Chimie et pharmacie : l’Allemagne encore concernée
Autre secteur sensible outre-Rhin, la chimie et plus particulièrement l’industrie pharmaceutique. Avec des géants comme Bayer ou BASF, l’Allemagne réalise une part importante de ses exportations hors UE de produits chimiques et pharmaceutiques vers les États-Unis, son premier marché. La France n’est pas en reste, avec plus de 17% de ses exportations de médicaments à destination du marché américain en 2022.
Si les experts ne prévoient pas de “choc commercial” majeur sur ce type de produits comme les vaccins ou les dispositifs médicaux, les incertitudes demeurent, notamment en Irlande, en Suisse et en Belgique selon une étude du groupe Allianz.
Agroalimentaire : le spectre des représailles
Le secteur agroalimentaire européen voit aussi le retour de Donald Trump d’un mauvais œil, se rappelant les lourdes taxes imposées en 2019 sur certains produits comme les vins, les fromages ou le cognac français.

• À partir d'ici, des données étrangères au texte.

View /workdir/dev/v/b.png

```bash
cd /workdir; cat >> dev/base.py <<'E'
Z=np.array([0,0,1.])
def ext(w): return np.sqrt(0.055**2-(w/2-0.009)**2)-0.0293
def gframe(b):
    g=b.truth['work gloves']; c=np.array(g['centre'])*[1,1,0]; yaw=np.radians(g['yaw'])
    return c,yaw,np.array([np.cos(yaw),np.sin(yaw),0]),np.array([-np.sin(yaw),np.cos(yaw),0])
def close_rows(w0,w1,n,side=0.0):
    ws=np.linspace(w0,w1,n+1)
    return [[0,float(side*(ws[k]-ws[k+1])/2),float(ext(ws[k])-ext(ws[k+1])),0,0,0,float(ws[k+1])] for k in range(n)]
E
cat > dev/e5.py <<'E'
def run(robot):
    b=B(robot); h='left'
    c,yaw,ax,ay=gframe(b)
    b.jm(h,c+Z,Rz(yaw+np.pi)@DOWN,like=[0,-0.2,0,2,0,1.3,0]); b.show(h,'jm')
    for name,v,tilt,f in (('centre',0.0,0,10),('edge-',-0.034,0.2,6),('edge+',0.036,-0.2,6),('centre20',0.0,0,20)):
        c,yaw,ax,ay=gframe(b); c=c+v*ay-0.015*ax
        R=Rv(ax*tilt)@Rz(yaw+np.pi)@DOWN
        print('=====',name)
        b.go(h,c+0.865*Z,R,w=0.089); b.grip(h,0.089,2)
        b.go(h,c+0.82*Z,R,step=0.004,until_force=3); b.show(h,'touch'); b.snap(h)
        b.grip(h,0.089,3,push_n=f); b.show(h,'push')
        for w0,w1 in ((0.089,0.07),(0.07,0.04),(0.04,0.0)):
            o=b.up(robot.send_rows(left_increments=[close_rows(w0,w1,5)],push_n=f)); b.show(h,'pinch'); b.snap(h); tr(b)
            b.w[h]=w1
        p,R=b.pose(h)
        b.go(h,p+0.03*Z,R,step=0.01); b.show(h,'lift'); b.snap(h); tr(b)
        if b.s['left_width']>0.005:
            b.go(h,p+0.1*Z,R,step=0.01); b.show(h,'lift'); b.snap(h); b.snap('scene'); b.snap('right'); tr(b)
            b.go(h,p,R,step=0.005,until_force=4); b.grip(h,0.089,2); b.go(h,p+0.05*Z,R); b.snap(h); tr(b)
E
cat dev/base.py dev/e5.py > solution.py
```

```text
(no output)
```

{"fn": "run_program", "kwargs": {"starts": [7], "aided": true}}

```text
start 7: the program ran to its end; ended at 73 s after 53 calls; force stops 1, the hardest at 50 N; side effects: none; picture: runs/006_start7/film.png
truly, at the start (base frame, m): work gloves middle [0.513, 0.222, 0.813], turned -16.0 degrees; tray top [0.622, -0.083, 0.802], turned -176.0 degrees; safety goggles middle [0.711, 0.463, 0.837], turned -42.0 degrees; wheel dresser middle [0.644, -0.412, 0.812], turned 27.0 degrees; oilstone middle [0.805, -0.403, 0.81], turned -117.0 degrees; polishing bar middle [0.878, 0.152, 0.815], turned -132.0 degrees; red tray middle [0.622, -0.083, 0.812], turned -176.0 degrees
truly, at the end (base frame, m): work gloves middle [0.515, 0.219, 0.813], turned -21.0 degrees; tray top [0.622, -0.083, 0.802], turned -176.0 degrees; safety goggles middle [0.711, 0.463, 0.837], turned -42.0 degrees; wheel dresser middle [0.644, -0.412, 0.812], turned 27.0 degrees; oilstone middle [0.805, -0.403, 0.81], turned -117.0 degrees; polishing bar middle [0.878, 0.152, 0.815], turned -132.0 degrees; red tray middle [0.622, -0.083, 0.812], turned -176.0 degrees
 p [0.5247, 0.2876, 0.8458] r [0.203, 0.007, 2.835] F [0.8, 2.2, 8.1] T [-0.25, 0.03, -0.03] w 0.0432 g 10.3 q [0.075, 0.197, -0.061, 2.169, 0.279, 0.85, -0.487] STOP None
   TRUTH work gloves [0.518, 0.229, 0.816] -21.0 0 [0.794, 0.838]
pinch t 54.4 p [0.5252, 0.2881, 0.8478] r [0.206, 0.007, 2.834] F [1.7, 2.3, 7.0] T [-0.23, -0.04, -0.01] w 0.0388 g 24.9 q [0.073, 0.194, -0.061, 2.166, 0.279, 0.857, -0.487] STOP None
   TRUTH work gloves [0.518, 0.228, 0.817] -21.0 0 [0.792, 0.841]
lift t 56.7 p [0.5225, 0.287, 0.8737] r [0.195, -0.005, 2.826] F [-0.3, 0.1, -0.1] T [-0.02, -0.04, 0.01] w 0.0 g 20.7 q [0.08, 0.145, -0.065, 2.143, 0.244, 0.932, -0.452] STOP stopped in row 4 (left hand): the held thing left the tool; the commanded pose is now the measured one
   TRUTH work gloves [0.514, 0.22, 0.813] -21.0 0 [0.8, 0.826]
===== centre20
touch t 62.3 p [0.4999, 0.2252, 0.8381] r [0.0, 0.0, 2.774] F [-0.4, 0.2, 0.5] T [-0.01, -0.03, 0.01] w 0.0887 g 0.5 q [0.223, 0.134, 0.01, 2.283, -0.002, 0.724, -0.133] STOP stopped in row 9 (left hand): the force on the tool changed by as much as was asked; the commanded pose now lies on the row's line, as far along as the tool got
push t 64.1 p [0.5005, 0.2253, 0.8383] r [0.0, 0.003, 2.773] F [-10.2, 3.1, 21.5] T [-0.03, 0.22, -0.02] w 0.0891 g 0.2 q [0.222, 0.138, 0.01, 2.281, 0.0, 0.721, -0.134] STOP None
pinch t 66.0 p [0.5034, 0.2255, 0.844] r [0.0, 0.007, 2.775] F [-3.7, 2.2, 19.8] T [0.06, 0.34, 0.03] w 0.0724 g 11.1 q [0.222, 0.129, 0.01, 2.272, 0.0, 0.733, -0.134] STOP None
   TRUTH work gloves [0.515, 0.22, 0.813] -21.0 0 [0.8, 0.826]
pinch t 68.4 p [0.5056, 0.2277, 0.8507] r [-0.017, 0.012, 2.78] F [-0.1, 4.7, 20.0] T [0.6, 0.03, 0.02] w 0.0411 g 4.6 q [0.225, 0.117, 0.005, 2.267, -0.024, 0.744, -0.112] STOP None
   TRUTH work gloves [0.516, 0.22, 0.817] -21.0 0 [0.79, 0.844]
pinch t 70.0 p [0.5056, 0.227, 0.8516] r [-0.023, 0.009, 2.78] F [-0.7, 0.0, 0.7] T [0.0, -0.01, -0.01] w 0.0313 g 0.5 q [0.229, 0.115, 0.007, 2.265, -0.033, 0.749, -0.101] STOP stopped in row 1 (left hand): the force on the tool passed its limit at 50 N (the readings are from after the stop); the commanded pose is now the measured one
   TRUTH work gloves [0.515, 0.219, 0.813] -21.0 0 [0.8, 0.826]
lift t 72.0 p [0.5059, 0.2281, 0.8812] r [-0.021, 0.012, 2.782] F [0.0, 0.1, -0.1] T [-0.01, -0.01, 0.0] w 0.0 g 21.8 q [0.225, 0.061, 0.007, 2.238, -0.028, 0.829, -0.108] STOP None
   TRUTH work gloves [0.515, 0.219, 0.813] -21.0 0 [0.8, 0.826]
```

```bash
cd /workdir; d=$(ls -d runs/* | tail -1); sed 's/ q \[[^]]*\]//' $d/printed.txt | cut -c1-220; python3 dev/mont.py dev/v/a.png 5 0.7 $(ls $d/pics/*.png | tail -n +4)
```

Ce dernier, déjà touché par des mesures similaires en provenance de Chine, redoute de nouvelles taxes qui compliqueraient significativement la vie des producteurs, les États-Unis étant le premier débouché à l’export.
D’autres filières comme l’huile d’olive espagnole, frappée depuis 2019 par des droits de douane additionnels jugés illégaux par l’OMC en 2021, pourraient aussi pâtir des décisions de la nouvelle administration américaine. Les exportations ibériques ont déjà chuté de 70% depuis l’instauration de cette taxe.
Énergie : entre espoirs et craintes
Le paysage énergétique pourrait aussi évoluer avec l’arrivée d’un partisan déclaré des énergies fossiles à la Maison Blanche. Si l’industrie gazière et pétrolière, notamment américaine, se réjouit du retour aux affaires de Donald Trump, les acteurs des énergies renouvelables s’inquiètent. “Le secteur de l’énergie va être divisé entre les fossiles qui vont bénéficier de la politique Trump et les renouvelables, portées par l’Europe, qui risquent d’en souffrir car il y aura beaucoup moins de demande américaine”, analyse Antonio Fatas, professeur d’économie à l’Insead.
En France, la directrice générale d’Engie, Catherine MacGregor, a indiqué être vigilante sur ce sujet, évoquant le risque d’un moratoire sur l’éolien offshore aux États-Unis, où le groupe développe actuellement trois projets. Un coup dur potentiel mais “qu’Engie peut surmonter” selon sa dirigeante.
Finance et cryptomonnaies : un second souffle ?
Seul secteur qui semble tirer son épingle du jeu, la finance ne devrait pas être fragilisée par le second mandat de Donald Trump, voire même voir ses activités dopées par un assouplissement anticipé des exigences réglementaires sur les banques. Concernant les cryptomonnaies, le nouveau président pourrait aussi donner un coup de pouce en allégeant la réglementation sur les monnaies numériques. En témoigne le bond du bitcoin au-delà des 75.000 dollars mercredi à l’annonce de sa victoire.
Entre opportunités et menaces, les entreprises européennes vont devoir naviguer avec agilité dans ce nouvel environnement façonné par le retour d’un Donald Trump plus déterminé que jamais à imposer sa vision. Pour certains secteurs, l’adaptation passera probablement par un renforcement des investissements et de la production sur le sol américain afin d’échapper aux futures barrières douanières. Pour d’autres, il faudra sans doute revoir la stratégie en misant sur de nouveaux relais de croissance à l’international. Une chose est sûre, le “America First” version Trump II promet de redistribuer les cartes du commerce international.